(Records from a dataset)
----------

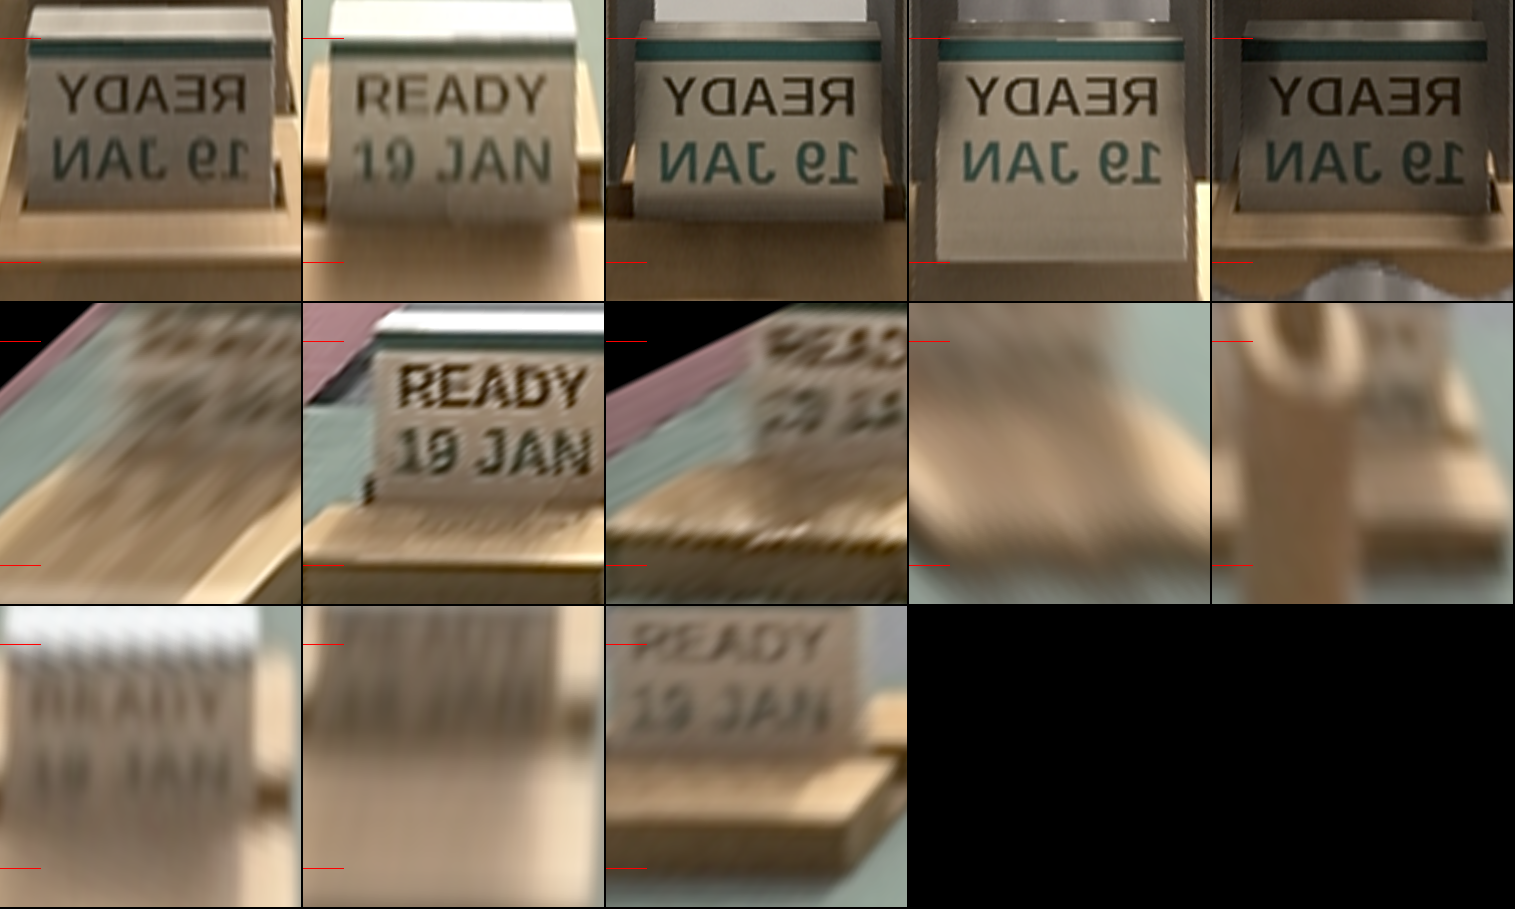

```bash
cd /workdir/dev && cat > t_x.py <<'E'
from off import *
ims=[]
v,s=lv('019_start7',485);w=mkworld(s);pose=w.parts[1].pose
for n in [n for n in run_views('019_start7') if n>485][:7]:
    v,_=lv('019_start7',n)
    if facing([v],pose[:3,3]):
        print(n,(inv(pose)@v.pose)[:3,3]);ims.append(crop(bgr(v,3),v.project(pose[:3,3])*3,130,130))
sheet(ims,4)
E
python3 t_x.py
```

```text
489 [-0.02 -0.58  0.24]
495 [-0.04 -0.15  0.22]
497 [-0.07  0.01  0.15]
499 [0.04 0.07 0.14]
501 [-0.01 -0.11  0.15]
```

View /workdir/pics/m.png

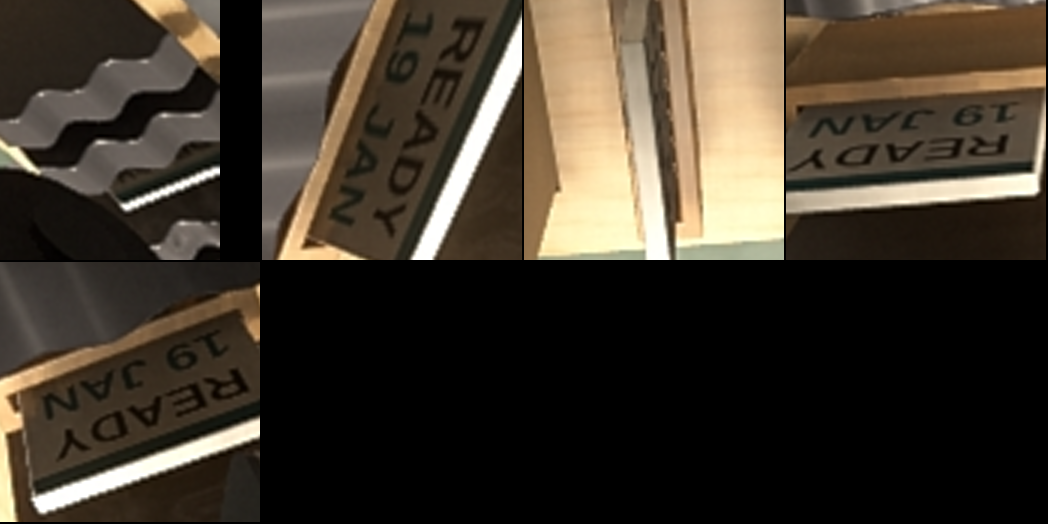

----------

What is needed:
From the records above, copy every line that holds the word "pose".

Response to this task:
v,s=lv('019_start7',485);w=mkworld(s);pose=w.parts[1].pose
    if facing([v],pose[:3,3]):
        print(n,(inv(pose)@v.pose)[:3,3]);ims.append(crop(bgr(v,3),v.project(pose[:3,3])*3,130,130))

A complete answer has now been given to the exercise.